アルバムには、「カノン」という形式をテーマにして、13世紀から21世紀という700年間におよぶ長いスパンのなかから声楽作品が選ばれ収録されている。松平自身による解説にもあるとおり、その並びはもまたカノンとなっている。13世紀に書かれたという現存する最古のカノンに始まり、中心には松平自身による2009年の作品が置かれ、そこからまた時代を遡っていき、14世紀まで戻っていく反行カノンなのである。Youtubeには、またもや松平自身によって制作されたPVがアップロードされているので是非聴いてほしい(↓)。

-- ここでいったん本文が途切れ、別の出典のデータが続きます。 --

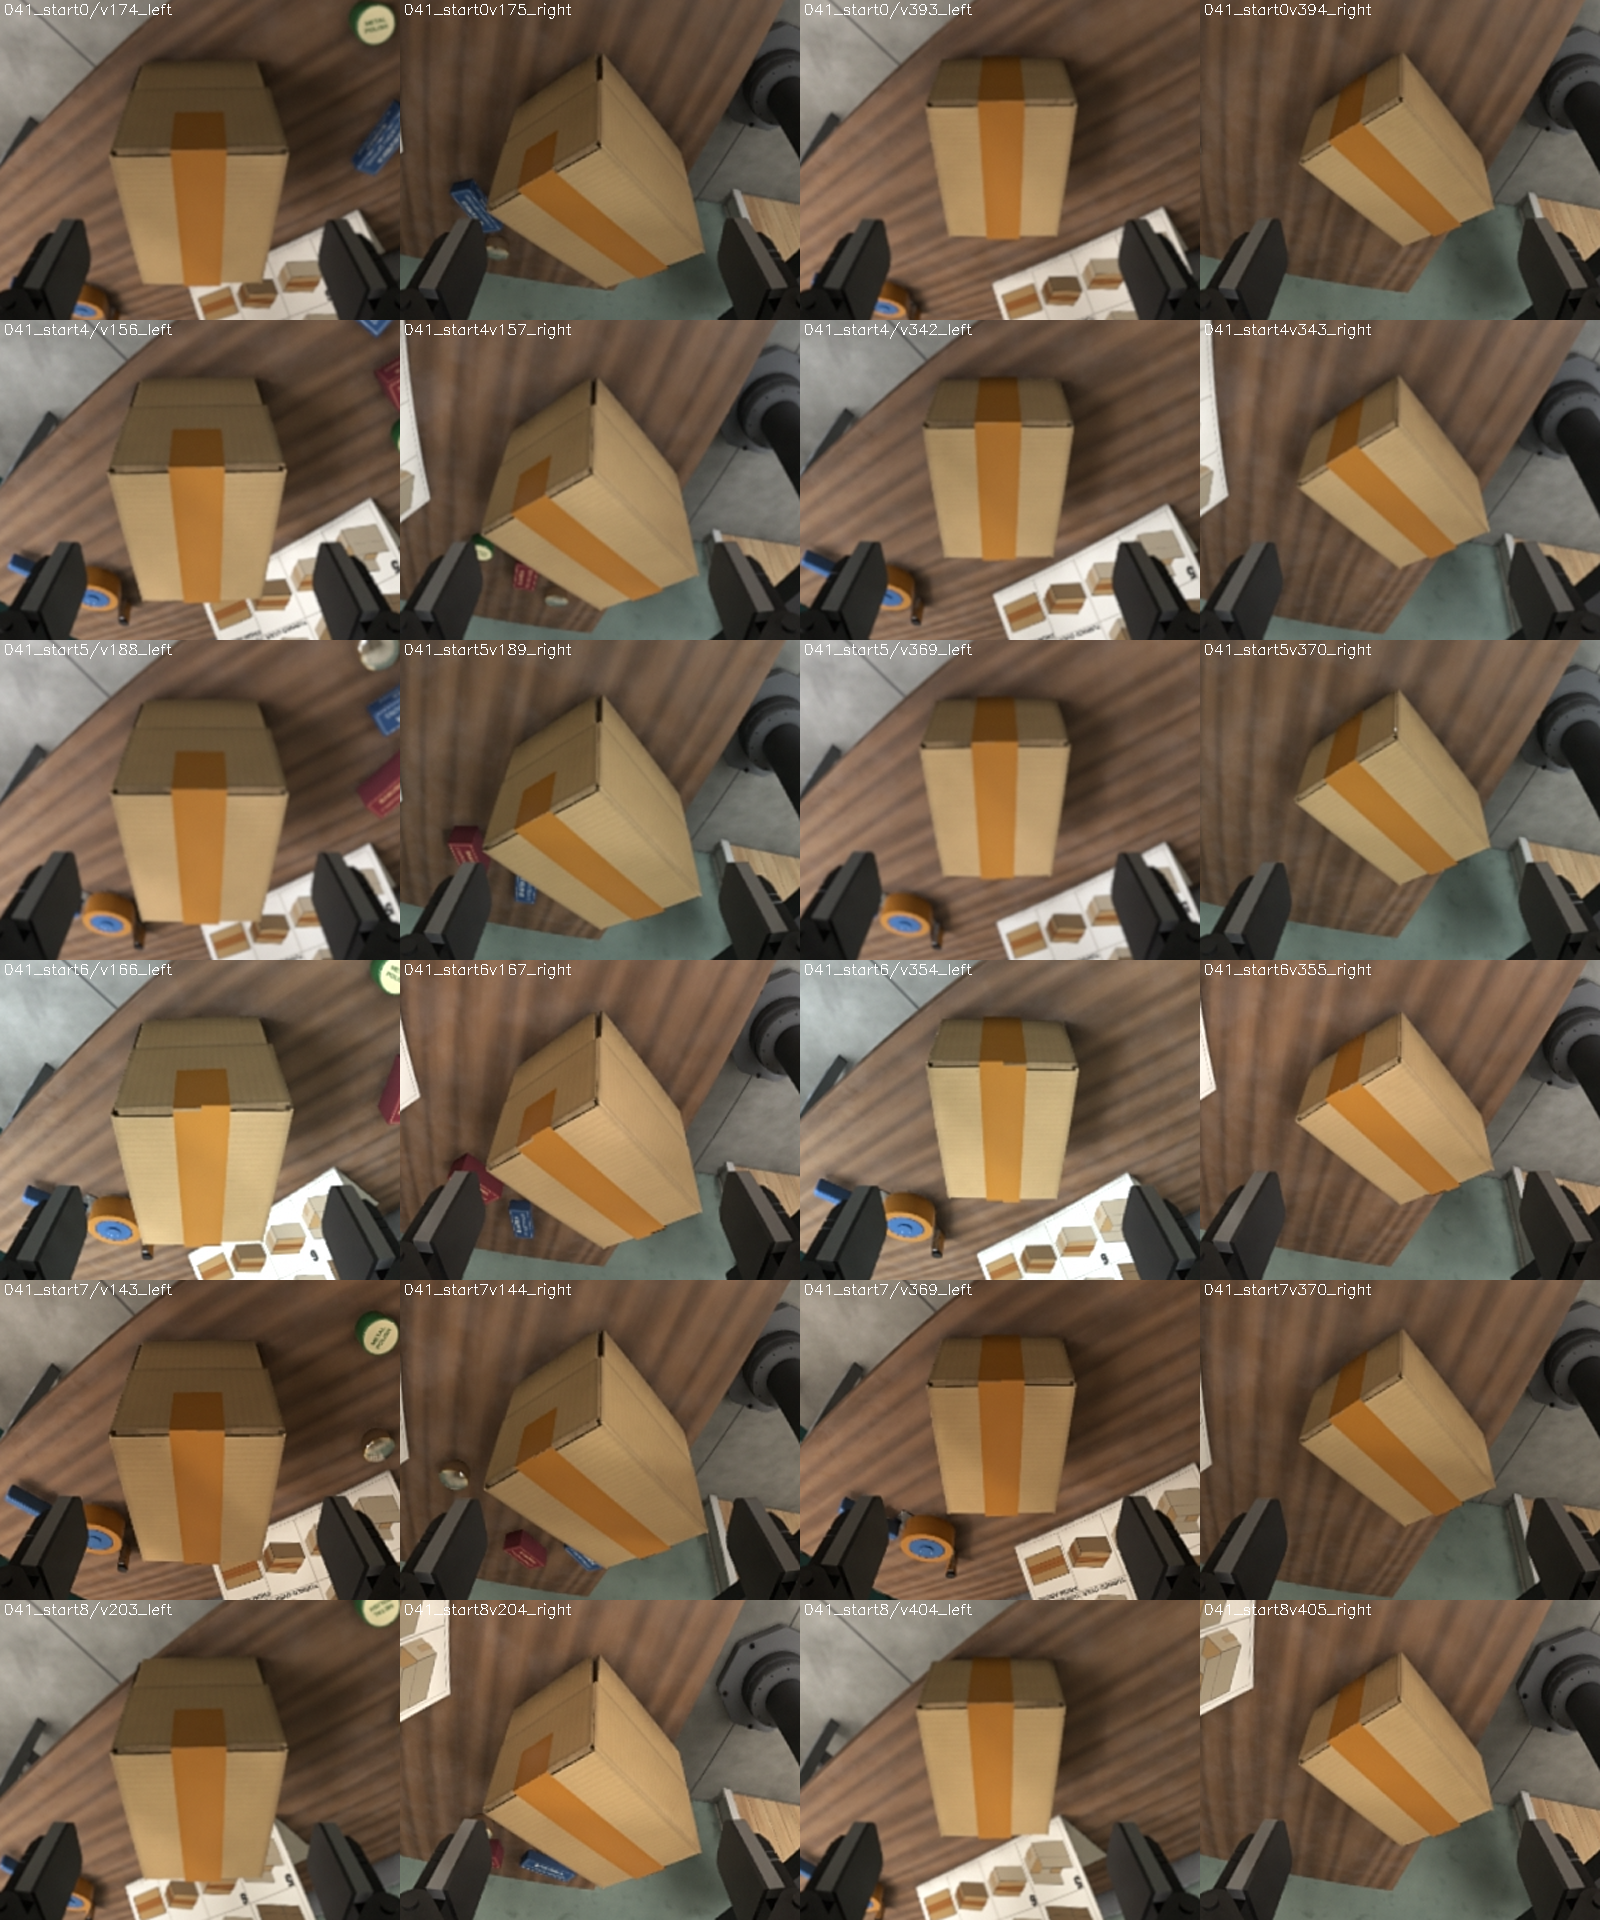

最古のカノン《夏は来たりぬ》の聴いていてニコニコしたくなる朗らかさ、リゲティ、ブライアーズ、シェーンベルクのぞっとするような美しさなど非常に多彩である。20世紀の作曲家では、ベリオやケージの声のための作品も愉しい。それにしてもなんと調和が行き届いた素敵なアルバムなのであろうか。同一人物の声が重ねられているから「当たり前」なのかもしれないが、改めて考えてみるとこれは驚異的なことである。たくさんの人に聴いてもらいたい、と強く願った。